South Korea’s National Policy Committee Calls for ICO Regulatory Framework Clarity
Min Byung-Doo, South Korea's National Policy Committee Chair has called for the creation of a regulatory framework for the legalization of initial coin offerings (ICOs).
The Committee Chair said with token sales becoming a global trend he does not want the country to ignore the issue or close the door to ICO completely, reports CoinDesk Korea.
South Korea, through Financial Services Commission, placed an embargo on ICOs pending the enactment of an enabling or prohibitory law.
Byung-Doo, who is a member of the country's governing Democratic party made the comments earlier Tuesday while answering questions from lawmakers at the 8th plenary session of the National Assembly.
He stressed that the regulatory framework will provide the needed backing for ICOs to work but regretted that the government appears to be reluctant to create the needed framework. According to him fraud, speculation and capital laundering must be strictly prohibited and that the crypto industry needs to self-regulate and introduce safety standards.
The lawmaker highlighted the economic advantages of token sales, saying that while there is a pessimistic view of cryptocurrencies in some quarters, many token projects are seen as having a viable future.

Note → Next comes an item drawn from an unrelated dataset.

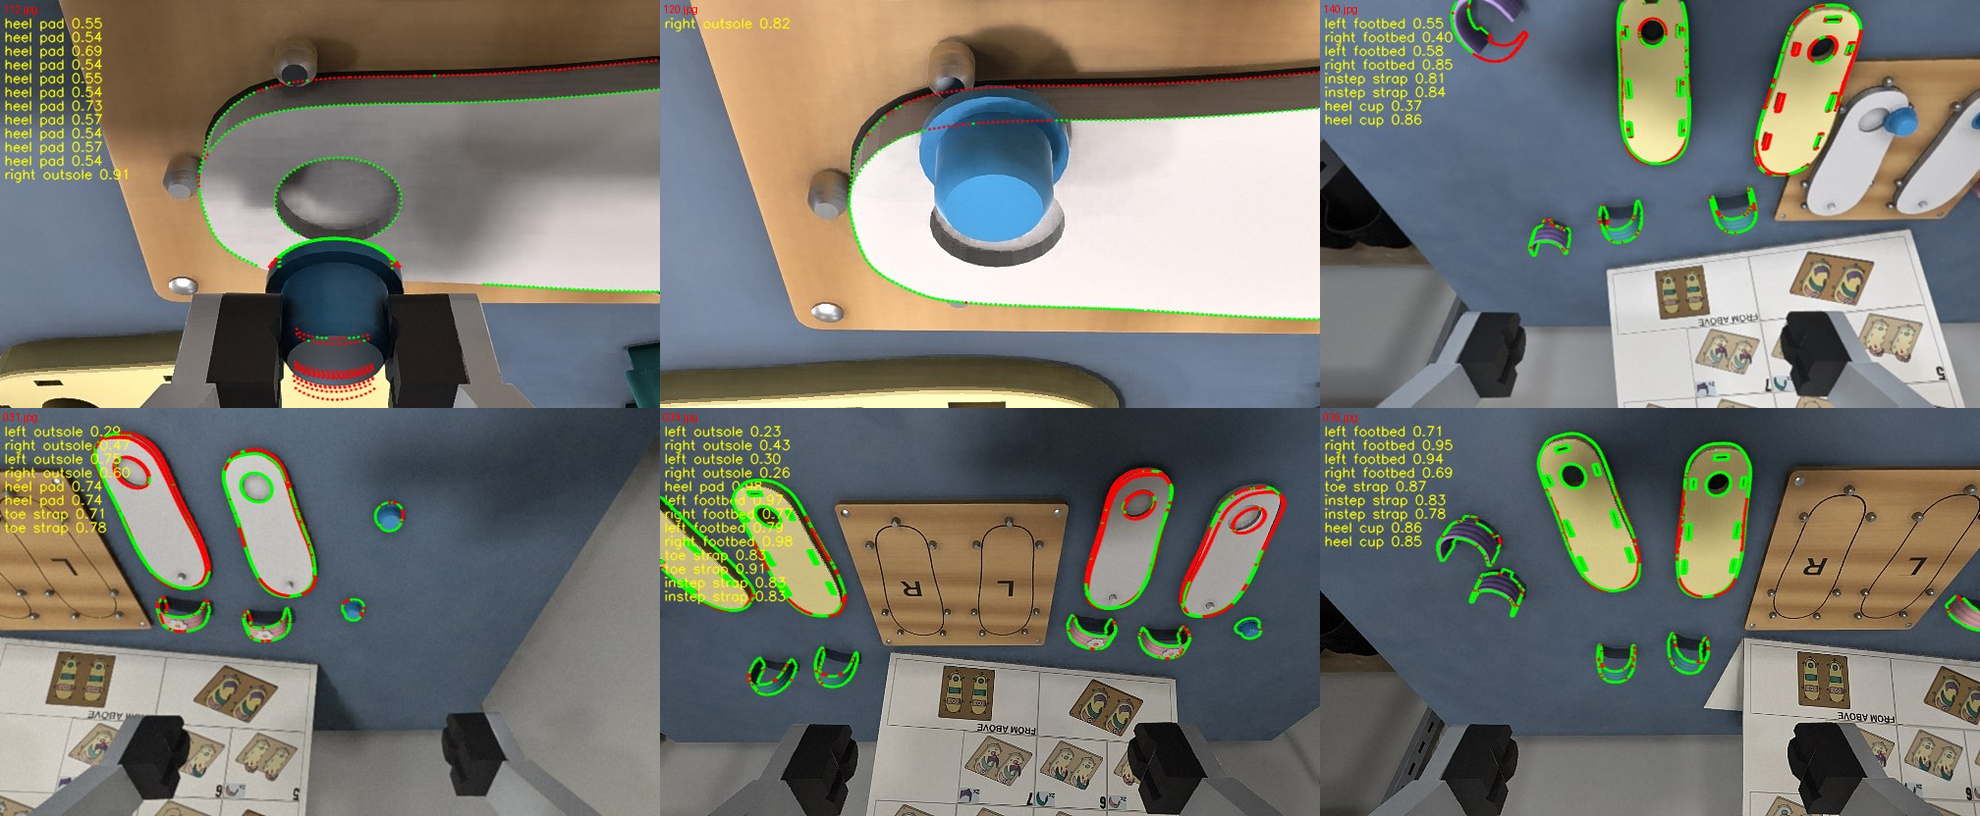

“We can see that the flow of investment is clearly changing compared to ICO and angel fundraising. The ICO has raised $1.7 billion for Telegram and $4 billion for Block.One, it is getting bigger and bigger.”
This will not be the first call for cryptocurrency enabling laws in the country, even as several bills had been sent to the National Assembly’s Political Affairs Committee. However, with Byung-Doo, who is strongly proposing the regulation of ICOs rather than completely discard the idea, as the chairman of the committee, ICOs may just a regulation in the near future subject to a vote of the Politburo Committee at a future plenary session.
Further, while Prime Minister Lee Nak-yeon is a supporter of blockchain technology, he has said that the government banned ICOs over concerns about “side-effects and market overheating.”